Kimberli rescata un aspecto esencial de todo este movimiento: la pandemia les recordó el verdadero valor de la solidaridad. «Nos devolvió la conexión con nuestros vecinos, con nuestras comunidades. No debemos perder eso. Si dejamos de hacer las ollas populares, no vamos a afectar al Gobierno, sino a nuestras propias familias, a los niños que no tienen qué comer», explicó.
Para ella, el futuro del trabajo comunitario está en garantizar que la ley de comedores y centros comunitarios sea una realidad permanente, con insumos de calidad y en cantidad suficiente. «Cansa, pero es muy bonito, en algún momento vamos a ver sus frutos», aseguró.

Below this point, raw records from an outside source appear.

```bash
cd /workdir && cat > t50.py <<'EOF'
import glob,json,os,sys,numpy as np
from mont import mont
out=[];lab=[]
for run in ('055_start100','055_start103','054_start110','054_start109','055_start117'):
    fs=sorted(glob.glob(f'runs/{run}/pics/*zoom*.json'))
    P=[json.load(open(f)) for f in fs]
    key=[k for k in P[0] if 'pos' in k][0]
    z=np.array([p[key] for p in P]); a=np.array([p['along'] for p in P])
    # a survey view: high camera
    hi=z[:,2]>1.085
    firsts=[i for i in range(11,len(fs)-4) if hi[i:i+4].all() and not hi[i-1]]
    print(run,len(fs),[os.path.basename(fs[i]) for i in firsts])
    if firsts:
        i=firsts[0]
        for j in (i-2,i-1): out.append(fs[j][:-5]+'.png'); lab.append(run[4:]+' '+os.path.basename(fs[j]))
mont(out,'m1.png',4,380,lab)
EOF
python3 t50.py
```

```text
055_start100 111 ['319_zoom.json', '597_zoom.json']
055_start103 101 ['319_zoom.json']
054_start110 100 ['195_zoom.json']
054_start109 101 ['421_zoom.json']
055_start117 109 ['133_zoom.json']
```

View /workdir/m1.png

La solidaridad, para ellas, no es solo una palabra linda: es una acción diaria, una decisión de vida. Mientras haya una sola persona que necesite un plato de comida, van a seguir, porque convirtieron la generosidad en su bandera.

¿Cómo ayudar?
Las ollas populares reciben donaciones de ropa, juguetes y principalmente insumos. El contacto del comedor Ebenezer es (0984) 209-650, y sus principales necesidades son productos cárnicos, huevos, lácteos y derivados. Con Caacupemí pueden contactarse al (0983) 198-748, con Kimberli Samaniego, y con la olla Aromita, al (0983) 292-775, con Carolina Rojas.

Colecta de útiles
Desde hace tres años, Pamela realiza una colecta solidaria en febrero con el objetivo de conseguir útiles escolares para los chicos de la zona. La propuesta nace de la observación de que personas con mayores recursos económicos suelen utilizar sus útiles escolares solo una vez al año y luego los dejan en perfecto estado para ser reutilizados. “Nos donan cartucheras, mochilas y otras cosas que ya no usan, pero que todavía sirven. A partir de eso, seleccionamos y distribuimos entre los niños que más necesitan”, explicó.
El año pasado, lograron entregar mochilas y cartucheras en excelente estado, equipadas con lápices de colores y otros materiales que aún tenían vida útil. Su número de contacto para recibir estas donaciones es (0984) 846-124.